Thatched roofs were replaced with tiled ones,
dirt floors were replaced with concrete.
Floris, and in fact in the areas around major cities
a lot of peasants started to have two story and three story homes.
Now if you figure the rural Chinese make up about 18% of the world's population,
and if 80% of them significantly improved the quality,
upgraded the quality of their homes, then in fact rural reform helped
14.5% of the world's inhabitants to significantly Upgrade their homes.
That's just amazing, right?
That's the largest housing boom probably in world history.
So it's no doubt that had a big impact on people's support.
For the party and for the leadership, but moreover, the fact that so
much more money flowed into the countryside that the peasants were
in a position to demand a lot more consumer durable goods.
And that as they started to demand those consumer durable goods,
light industrial sectors.
I mentioned before there had been too much heavy industry.
Now all of a sudden there was a big demand for light industrial goods and
this table really shows some pretty amazing changes, some pretty amazing
shifts in the percentage of families that owned many of these consumer goods.
So this table is the Rural Household Possession of Consumer Goods.
Shift between '78 and 1995, right, per hundred households.
So, for example, in 1978 there would be 30% of
all the households in rural China had a bicycle.
Right?
So there were 30 bicycles for each 100 households.
Within seven years, that was 80 bicycles for every 100 households,
and by 1990, there was more than one bicycle in every household.
It had gotten up to 1.1 bicycles, or
1.2 bicycles for every household.
Wristwatches which could really drive a lot of light industrial factories.
Right? Only 27 wristwatches per 100 households
in rural China.
So each household, not that many households actually had watches
within seven years, again, more than one watch per household, right?
1.2 watches, 1.3 watches per household.
All of a sudden there were millions of watches, were now being manufactured.
And this would drive, this actually drove the urban economy,
and the suburban and, in part, the rural economy.
Just worth looking at here in terms of washing machines.
So by 1995, 17 Households out of every 100.

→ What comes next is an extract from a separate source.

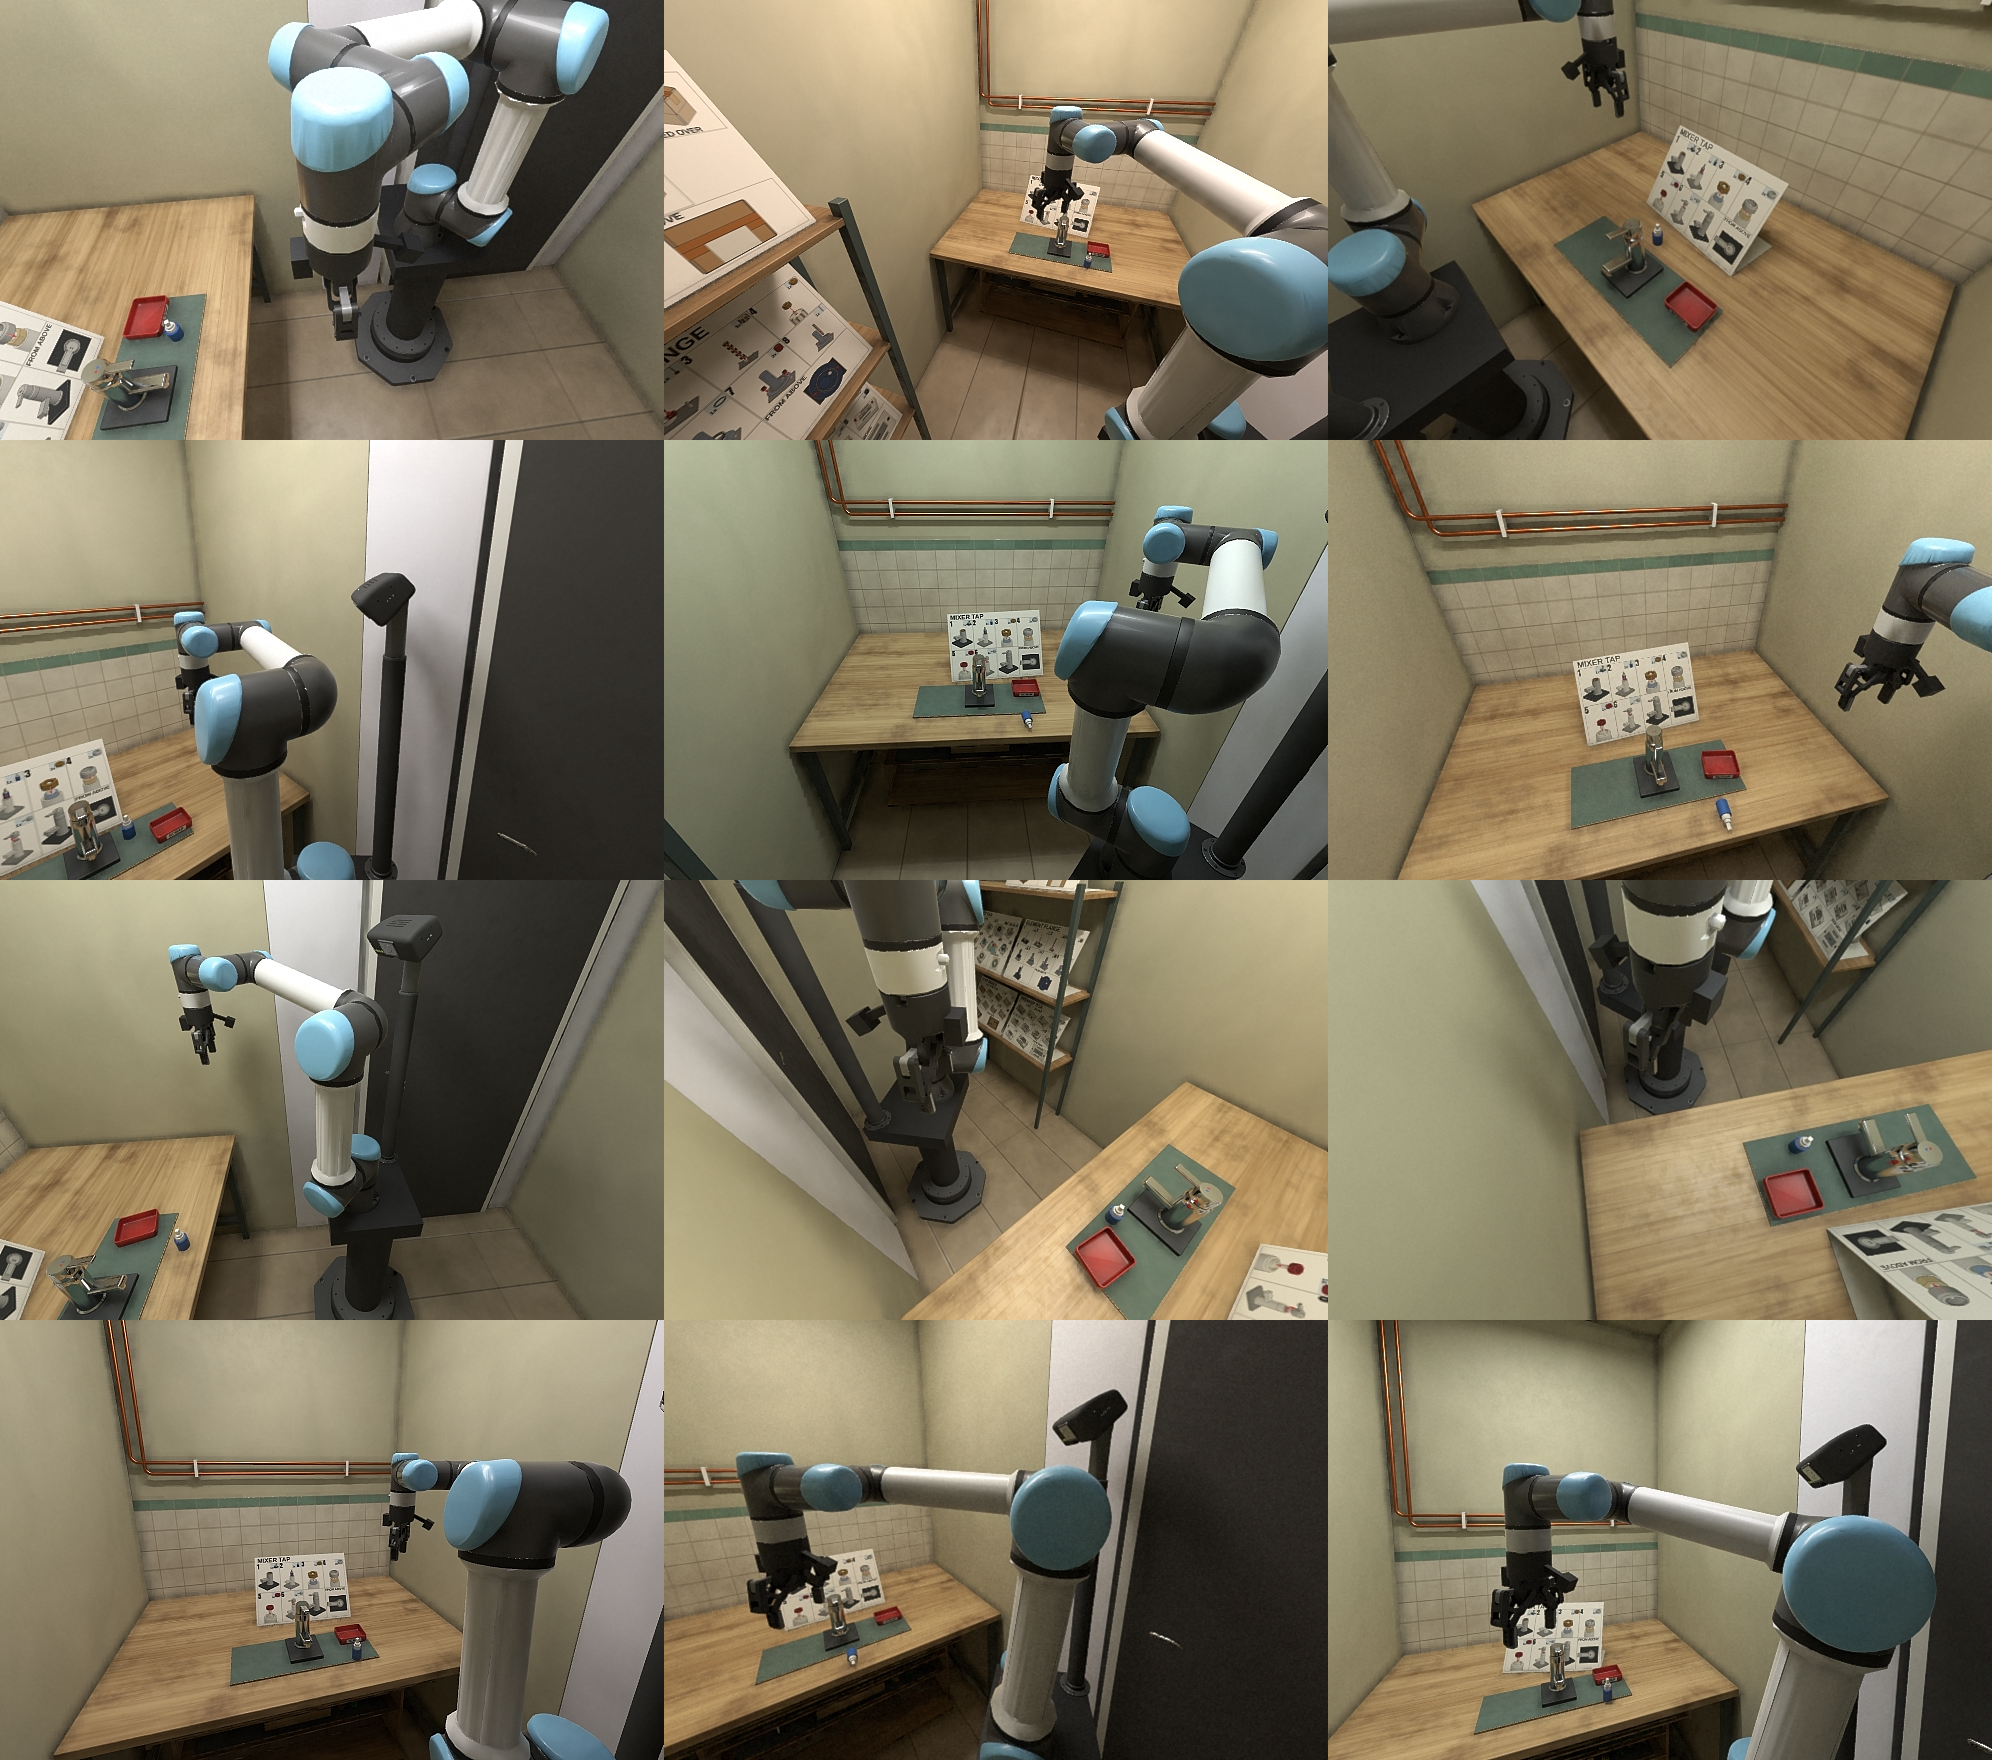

So 17% of households actually had, in the countryside, right,
this is rural, had a washing machine.
Which liberated women enormously.
It meant that so many fewer women had to stand there and
tediously just be doing the washing machine on
those wooden, scrubbing it on those boards right?
On those wooden boards.
And even here too in terms of colored TV sets,
17% of all the families in rural China.
By 1995 had a color TV set.
So one is the manufacturing.
You're talking something like 17 million I think I calculated.
Something like 17 million colored TV sets had to manufactured by this time for
this number to exist.
But it just improved dramatically the quality of people's lives in rural China,
whereas in the Maui or some of them felt so poor.
Now all of a sudden they had a lot more goods, and
can be much more positive about their lives.